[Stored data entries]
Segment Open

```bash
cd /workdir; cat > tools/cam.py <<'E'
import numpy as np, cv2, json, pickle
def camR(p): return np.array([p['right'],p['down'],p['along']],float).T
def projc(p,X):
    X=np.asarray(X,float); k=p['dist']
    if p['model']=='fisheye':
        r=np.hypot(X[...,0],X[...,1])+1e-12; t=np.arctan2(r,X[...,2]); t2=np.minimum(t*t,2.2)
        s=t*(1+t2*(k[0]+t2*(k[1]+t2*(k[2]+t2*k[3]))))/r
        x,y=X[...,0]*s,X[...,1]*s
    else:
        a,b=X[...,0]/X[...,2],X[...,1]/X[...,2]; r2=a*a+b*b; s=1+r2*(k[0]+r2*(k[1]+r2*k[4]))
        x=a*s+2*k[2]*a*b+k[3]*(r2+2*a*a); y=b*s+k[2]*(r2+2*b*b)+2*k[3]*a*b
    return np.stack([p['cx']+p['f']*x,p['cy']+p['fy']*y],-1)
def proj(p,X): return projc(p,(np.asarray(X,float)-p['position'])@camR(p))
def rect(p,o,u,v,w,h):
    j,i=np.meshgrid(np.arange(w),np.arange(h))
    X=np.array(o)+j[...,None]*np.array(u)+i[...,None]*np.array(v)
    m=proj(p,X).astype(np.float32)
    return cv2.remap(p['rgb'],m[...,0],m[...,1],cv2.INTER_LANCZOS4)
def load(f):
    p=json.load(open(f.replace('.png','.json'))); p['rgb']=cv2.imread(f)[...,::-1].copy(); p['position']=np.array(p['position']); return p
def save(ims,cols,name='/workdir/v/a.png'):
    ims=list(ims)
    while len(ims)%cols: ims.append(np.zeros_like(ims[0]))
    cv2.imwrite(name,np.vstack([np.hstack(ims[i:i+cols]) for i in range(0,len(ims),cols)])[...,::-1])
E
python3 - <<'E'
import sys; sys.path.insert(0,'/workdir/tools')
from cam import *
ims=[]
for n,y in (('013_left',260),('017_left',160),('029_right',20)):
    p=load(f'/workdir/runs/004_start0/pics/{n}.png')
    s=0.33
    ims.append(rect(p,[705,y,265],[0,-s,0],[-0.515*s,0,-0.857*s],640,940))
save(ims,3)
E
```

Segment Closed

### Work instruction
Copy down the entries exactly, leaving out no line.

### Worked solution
```bash
cd /workdir; cat > tools/cam.py <<'E'
import numpy as np, cv2, json, pickle
def camR(p): return np.array([p['right'],p['down'],p['along']],float).T
def projc(p,X):
    X=np.asarray(X,float); k=p['dist']
    if p['model']=='fisheye':
        r=np.hypot(X[...,0],X[...,1])+1e-12; t=np.arctan2(r,X[...,2]); t2=np.minimum(t*t,2.2)
        s=t*(1+t2*(k[0]+t2*(k[1]+t2*(k[2]+t2*k[3]))))/r
        x,y=X[...,0]*s,X[...,1]*s
    else:
        a,b=X[...,0]/X[...,2],X[...,1]/X[...,2]; r2=a*a+b*b; s=1+r2*(k[0]+r2*(k[1]+r2*k[4]))
        x=a*s+2*k[2]*a*b+k[3]*(r2+2*a*a); y=b*s+k[2]*(r2+2*b*b)+2*k[3]*a*b
    return np.stack([p['cx']+p['f']*x,p['cy']+p['fy']*y],-1)
def proj(p,X): return projc(p,(np.asarray(X,float)-p['position'])@camR(p))
def rect(p,o,u,v,w,h):
    j,i=np.meshgrid(np.arange(w),np.arange(h))
    X=np.array(o)+j[...,None]*np.array(u)+i[...,None]*np.array(v)
    m=proj(p,X).astype(np.float32)
    return cv2.remap(p['rgb'],m[...,0],m[...,1],cv2.INTER_LANCZOS4)
def load(f):
    p=json.load(open(f.replace('.png','.json'))); p['rgb']=cv2.imread(f)[...,::-1].copy(); p['position']=np.array(p['position']); return p
def save(ims,cols,name='/workdir/v/a.png'):
    ims=list(ims)
    while len(ims)%cols: ims.append(np.zeros_like(ims[0]))
    cv2.imwrite(name,np.vstack([np.hstack(ims[i:i+cols]) for i in range(0,len(ims),cols)])[...,::-1])
E
python3 - <<'E'
import sys; sys.path.insert(0,'/workdir/tools')
from cam import *
ims=[]
for n,y in (('013_left',260),('017_left',160),('029_right',20)):
    p=load(f'/workdir/runs/004_start0/pics/{n}.png')
    s=0.33
    ims.append(rect(p,[705,y,265],[0,-s,0],[-0.515*s,0,-0.857*s],640,940))
save(ims,3)
E
```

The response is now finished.